The following three cars were purchased together as a lot on ebay from Slotemporium...following is the text from the ad:

Surplus to our museum as we do not cater to the smallest of the slot car racing scale, we are now liquidating a collection of scarce cars and parts that used to belong to a very famous racer and sponsor in the 1960's and 1970's. The amounts collected will help to improve and restore the other items in that fabulous collection, those being in the larger 1/24 scale. Many of these items have been updated and tuned up for fast racing with parts obtained from the best tuners from the 1970's.

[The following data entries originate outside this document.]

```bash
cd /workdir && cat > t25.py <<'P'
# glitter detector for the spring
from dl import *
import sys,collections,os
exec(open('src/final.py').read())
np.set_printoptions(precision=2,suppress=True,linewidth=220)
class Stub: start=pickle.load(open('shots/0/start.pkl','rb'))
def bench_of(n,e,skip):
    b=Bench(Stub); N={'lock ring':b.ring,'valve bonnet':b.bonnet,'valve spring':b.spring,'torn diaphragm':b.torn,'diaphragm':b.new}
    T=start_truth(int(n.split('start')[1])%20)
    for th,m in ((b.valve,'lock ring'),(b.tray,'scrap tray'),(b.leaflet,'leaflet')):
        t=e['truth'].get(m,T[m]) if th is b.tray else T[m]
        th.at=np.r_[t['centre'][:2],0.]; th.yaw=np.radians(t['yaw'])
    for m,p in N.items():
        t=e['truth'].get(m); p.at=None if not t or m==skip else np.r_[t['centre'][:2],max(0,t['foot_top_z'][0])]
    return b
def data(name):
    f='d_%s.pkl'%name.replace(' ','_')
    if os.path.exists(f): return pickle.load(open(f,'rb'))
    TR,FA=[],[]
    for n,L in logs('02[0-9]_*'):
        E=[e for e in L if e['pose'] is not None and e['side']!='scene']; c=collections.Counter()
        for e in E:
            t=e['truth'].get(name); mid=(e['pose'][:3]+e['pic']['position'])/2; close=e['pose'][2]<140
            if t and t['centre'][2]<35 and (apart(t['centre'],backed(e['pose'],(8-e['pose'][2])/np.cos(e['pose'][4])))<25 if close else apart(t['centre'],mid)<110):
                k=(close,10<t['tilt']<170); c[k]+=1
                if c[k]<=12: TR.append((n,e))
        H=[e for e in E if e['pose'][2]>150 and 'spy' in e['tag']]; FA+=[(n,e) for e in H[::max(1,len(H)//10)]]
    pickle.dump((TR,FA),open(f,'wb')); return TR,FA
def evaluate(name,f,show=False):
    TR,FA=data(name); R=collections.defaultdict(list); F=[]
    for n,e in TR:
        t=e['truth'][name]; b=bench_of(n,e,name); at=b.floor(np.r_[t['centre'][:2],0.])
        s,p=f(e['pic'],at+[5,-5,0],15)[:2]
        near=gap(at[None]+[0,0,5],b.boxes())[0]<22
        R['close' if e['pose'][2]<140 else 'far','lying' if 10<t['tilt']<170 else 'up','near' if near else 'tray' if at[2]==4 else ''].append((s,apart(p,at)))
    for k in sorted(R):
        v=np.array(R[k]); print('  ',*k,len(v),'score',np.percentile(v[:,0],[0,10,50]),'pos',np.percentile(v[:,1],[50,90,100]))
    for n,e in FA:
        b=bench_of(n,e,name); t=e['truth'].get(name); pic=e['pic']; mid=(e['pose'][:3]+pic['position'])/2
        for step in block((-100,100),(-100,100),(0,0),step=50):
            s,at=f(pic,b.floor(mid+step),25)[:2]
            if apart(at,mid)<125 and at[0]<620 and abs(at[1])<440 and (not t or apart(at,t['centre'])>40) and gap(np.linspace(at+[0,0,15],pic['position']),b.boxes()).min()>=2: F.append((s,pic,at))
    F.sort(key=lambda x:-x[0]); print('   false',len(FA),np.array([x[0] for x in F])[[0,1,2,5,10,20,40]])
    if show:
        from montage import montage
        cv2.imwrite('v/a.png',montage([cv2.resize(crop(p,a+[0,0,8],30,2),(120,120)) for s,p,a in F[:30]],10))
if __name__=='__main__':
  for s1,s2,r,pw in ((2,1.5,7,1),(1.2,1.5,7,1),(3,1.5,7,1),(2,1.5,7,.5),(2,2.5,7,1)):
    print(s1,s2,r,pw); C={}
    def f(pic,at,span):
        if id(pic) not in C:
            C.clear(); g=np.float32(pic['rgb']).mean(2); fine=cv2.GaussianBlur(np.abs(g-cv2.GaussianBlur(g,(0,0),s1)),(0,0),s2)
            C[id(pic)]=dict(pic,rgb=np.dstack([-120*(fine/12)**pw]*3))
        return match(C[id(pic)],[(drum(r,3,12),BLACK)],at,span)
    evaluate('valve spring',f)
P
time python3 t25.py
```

These Aurora G-Plus Ferrari Daytona RTR cars are in used condition. Please carefully observe the pictures as our knowledge of HO cars is limited. These cars appear to be fitted with non-stock armatures, possibly BSRT, but we are not sure. We have not tested them but they appear to be in ready to race fettle except one is missing a contact blade. One or more may have upgraded front and/or rear tires. Bodies are in fair condition.
Sold as is. Please ask questions before bidding, thank you!.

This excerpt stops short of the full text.